The National Security Agency and its British counterpart, Government Communications Headquarters, have worked to subvert anti-virus and other security software in order to track users and infiltrate networks, according to documents from NSA whistleblower Edward Snowden, according to a story at Glen Greenwald's Intercept. The document, a GCHQ warrant renewal request written in 2008 and provided under Section 5 of the U.K.'s 1994 Intelligence Services Act, must be renewed by a government minister every six months and seeks authorization for GCHQ activities that "involve modifying commercially available software to enable interception, decryption and other related tasks, or 'reverse engineering' software."
Of note is that while Kaspersky Labs is particularly singled out, Bitdefender, ESET, Avast, AVG, and F-Secure are also mentioned as specific targets, while the US/UK based McAfee, Symantec and Sophos are all notable by their absence raising questions over whether they have might colluded with the NSA and GCHQ, or whether the other vendors mentioned might have colluded with their own national security services. Should that be the case then the debate over the merits of whether or not compromising encryption tools is a good idea given the potential for the backdoor to be found and exploited by foreign governments and criminals perhaps ought to apply to more general security software as well.

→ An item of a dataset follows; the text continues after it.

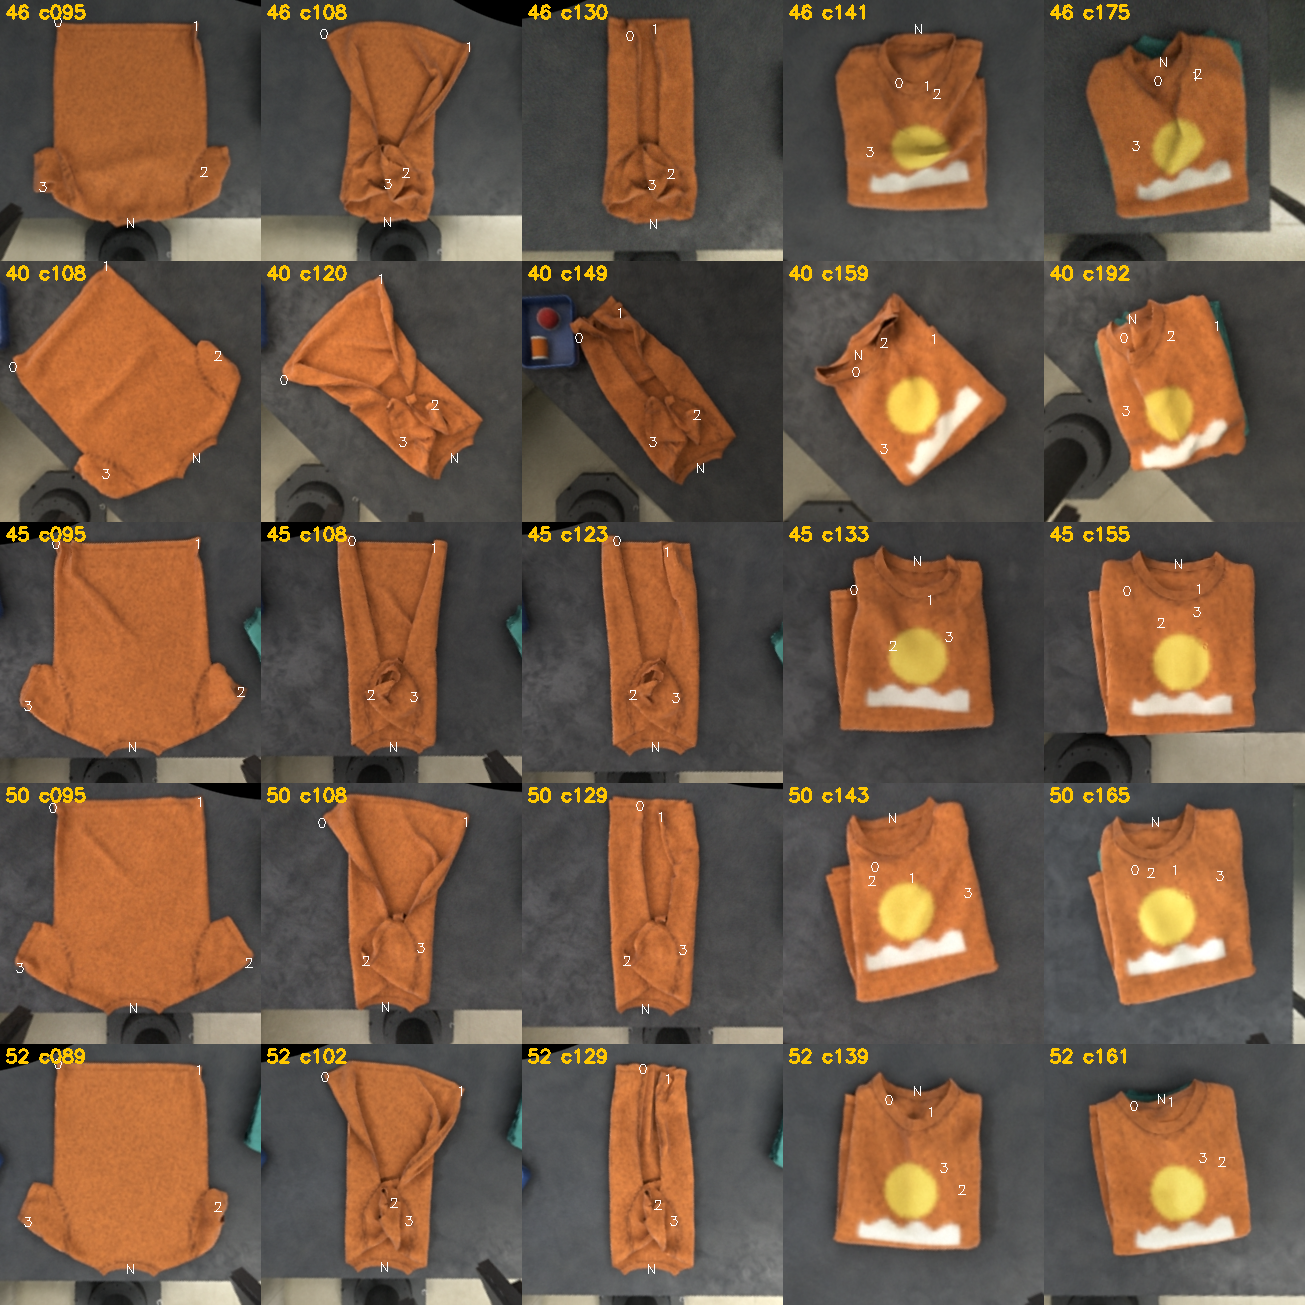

(Score: 2) by kadal on Wednesday June 24 2015, @06:46PM
They will probably install non-backdoored versions on government systems. However, if a whole bunch of Congressmen were to have their laptops hacked, that might change things. Though, in that case, Congress would probably force the NSA to install backdoored version on their laptops and have everyone else stay as fucked as before.
(Score: 2) by kadal on Wednesday June 24 2015, @06:47PM
Ugh, i mean Congress will have NSA install the "secure" version on their laptops and let the rest of us get fucked as usual.